San Francisco Surrenders Over Mobile Phone Radiation Law
The city of San Francisco has reluctantly agreed to revoke a local law demanding radiation warnings on mobile phones
The question of whether mobile phones cause brain tumours has been thrust back into the limelight after the city of San Francisco reluctantly agreed to drop a controversial ‘radiation labelling scheme’ for new mobile phones.
The city had proposed a local law requiring retailers to warn consumers about the radiation levels of the mobile handsets they are buying. The mobile phone industry argued in court that there was no evidence of harm from phones, and the law – which would have been the first of its kind in the US – has been withdrawn. However, the decision to back down seems to be a result of legal costs, rather than a resolution of fears about phone radiation.
Radiation Surrender
According to Reuters, the city’s Board of Supervisors voted on Tuesday to settle a lawsuit with the Cellular Telecommunications Industry Association, a trade body which represents most of the mobile phone operators in the United States.
San Francisco reluctantly accepted a permanent injunction against the right-to-know cell phone ordinance, after the trade body successfully argued in court that the law violated its free-speech rights. The city said it decided to call it quits because of the costs associated with continuing to fight the case.
“This is just a terrible blow to public health,” Ellen Marks, an advocate for the measure was quoted as saying outside the supervisors’ chambers. She said her husband suffers from a brain tumour on the same side of his head to which he most often held his mobile phone.
The mobile industry trade body had argued that the San Francisco ordinance, if put into effect, would have misled consumers about the relative risks posed by mobile phones and contradicted the FCC’s determination that all wireless phones legally sold in the Unites States are safe.
Too Costly
It seems that San Francisco’s decision was based on the likely legal costs involved in pursuing this legal battle against the mobile phone industry, and not because it has been convinced of the safety of phones.
Deputy City Attorney Vince Chhabria was quoted by Reuters as saying that a federal appeals court decision last year upholding a preliminary injunction against the measure, signalled that trying to win the case at trial would be a long shot for San Francisco.
If the city lost, a judge could have awarded the industry group as much as $500,000 (£321,667) in attorneys’ fees, he said.
Supervisor David Campos also reluctantly supported the settlement: “I think the legal reality is that if we don’t approve the settlement, we’re talking about having to pay $500,000 in legal fees,” he was quoted as saying.
The Californian city adopted the local ordnance back in June 2010, when the San Francisco Board of Supervisors voted overwhelmingly in favour of a bill requiring mobile phone retailers to display the amount of radiation that was emitted by each phone they sell.
This meant that mobile phones sold in San Francisco would have had to carry health warnings like those found on cigarette packets. Other US states, such as Maine, have in the past closely followed the San Francisco stance.
However the San Francisco ordnance was blocked by a US judge before it could be implemented.
Radiation Scaremongering?
The question of whether mobile phones cause brain tumours has been hotly debated in recent years.
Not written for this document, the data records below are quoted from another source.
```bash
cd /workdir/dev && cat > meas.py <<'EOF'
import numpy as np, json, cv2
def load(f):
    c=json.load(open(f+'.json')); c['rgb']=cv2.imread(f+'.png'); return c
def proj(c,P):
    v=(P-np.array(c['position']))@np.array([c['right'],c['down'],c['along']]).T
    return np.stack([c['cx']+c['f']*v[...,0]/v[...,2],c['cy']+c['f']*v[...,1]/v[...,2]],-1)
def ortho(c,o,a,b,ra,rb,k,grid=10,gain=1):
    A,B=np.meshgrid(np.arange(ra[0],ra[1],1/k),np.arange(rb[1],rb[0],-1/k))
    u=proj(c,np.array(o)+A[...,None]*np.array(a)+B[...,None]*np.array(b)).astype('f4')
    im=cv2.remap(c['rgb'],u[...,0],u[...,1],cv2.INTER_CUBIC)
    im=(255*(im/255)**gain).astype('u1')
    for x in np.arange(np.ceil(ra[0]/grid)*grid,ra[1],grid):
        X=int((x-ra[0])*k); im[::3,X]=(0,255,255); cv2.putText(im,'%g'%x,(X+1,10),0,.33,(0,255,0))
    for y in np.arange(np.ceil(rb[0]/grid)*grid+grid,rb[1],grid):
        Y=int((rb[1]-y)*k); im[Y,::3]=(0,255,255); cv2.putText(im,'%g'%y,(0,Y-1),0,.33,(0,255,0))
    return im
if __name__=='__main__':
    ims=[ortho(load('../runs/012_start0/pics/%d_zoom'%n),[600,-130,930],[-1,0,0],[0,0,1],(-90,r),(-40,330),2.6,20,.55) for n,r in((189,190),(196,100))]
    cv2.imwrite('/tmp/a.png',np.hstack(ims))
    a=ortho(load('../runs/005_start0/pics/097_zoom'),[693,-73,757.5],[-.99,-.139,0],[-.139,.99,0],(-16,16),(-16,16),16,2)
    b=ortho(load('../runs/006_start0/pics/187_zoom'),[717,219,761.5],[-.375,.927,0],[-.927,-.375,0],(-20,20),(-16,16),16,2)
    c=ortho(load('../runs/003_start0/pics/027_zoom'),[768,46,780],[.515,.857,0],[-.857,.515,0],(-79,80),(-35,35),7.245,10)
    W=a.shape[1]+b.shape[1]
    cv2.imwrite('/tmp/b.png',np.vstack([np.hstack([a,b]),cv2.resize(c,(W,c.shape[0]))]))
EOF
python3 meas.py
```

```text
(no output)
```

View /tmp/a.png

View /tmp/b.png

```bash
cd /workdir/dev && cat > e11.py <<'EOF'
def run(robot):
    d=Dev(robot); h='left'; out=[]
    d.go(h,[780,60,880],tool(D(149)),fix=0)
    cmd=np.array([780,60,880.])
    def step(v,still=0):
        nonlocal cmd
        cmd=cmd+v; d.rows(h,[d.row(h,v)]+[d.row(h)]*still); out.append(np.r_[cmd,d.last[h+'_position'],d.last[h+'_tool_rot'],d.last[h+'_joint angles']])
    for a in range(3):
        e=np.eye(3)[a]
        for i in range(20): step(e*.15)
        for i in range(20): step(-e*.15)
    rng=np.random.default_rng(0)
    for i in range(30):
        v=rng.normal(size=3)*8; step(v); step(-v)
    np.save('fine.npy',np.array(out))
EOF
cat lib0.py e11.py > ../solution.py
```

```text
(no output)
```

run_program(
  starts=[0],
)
Yet for years now, some people have argued that there has been a rise in the number of brain tumours in recent decades as more and more people use mobile phones. But there is no concrete evidence for this, and study after study has dismissed any such link. Critics and the mobile industry say that health campaigners are simply scaremongering.
Powerwatch, a pressure group which investigates the safety of mobile phones, has previously urged mobile phone companies to more prominently display radiation health warnings. And campaigners have pointed to the World Health Organization, whose cancer experts hedged their bets back in 2011, saying that mobile phones were “possibly carcinogenic”, despite there being no clear scientific evidence to suggest a link between cancer and mobile phone use.
Reuters quoted Dr. Gabriel Zada, a neurosurgery professor at the University of Southern California’s Keck School of Medicine, who found in a 2012 study that the age-adjusted incidence of malignant tumours in the parts of the brain closest to where people hold their phones rose significantly from 1992 and 2006 in California. But Zada told Reuters he could not draw any conclusions about the dangers of cell phones from his findings.
But this is countered by another analysis by Dr Isabelle Deltour of the Institute of Cancer Epidemiology, Danish Cancer Society, in Copenhagen, which looked at brain tumour occurrences in Scandinavian countries from the mid 1970s to the early 2000s. It found no substantial change in brain tumour rates in adults, 5 to 10 years after mobile phone usage rose sharply in the 1990s.
Last year, an independent report from the Health Protection Agency (HPA) also found no conclusive evidence that the radiation emitted from mobile phones poses any health risks, but advised children not to use them too much, to be on the safe side. That report was based on a major survey of all the scientific evidence currently available.
Worried smartphone users can however now download an app designed to show how much ‘non-ionising radiation’ their smartphone is producing.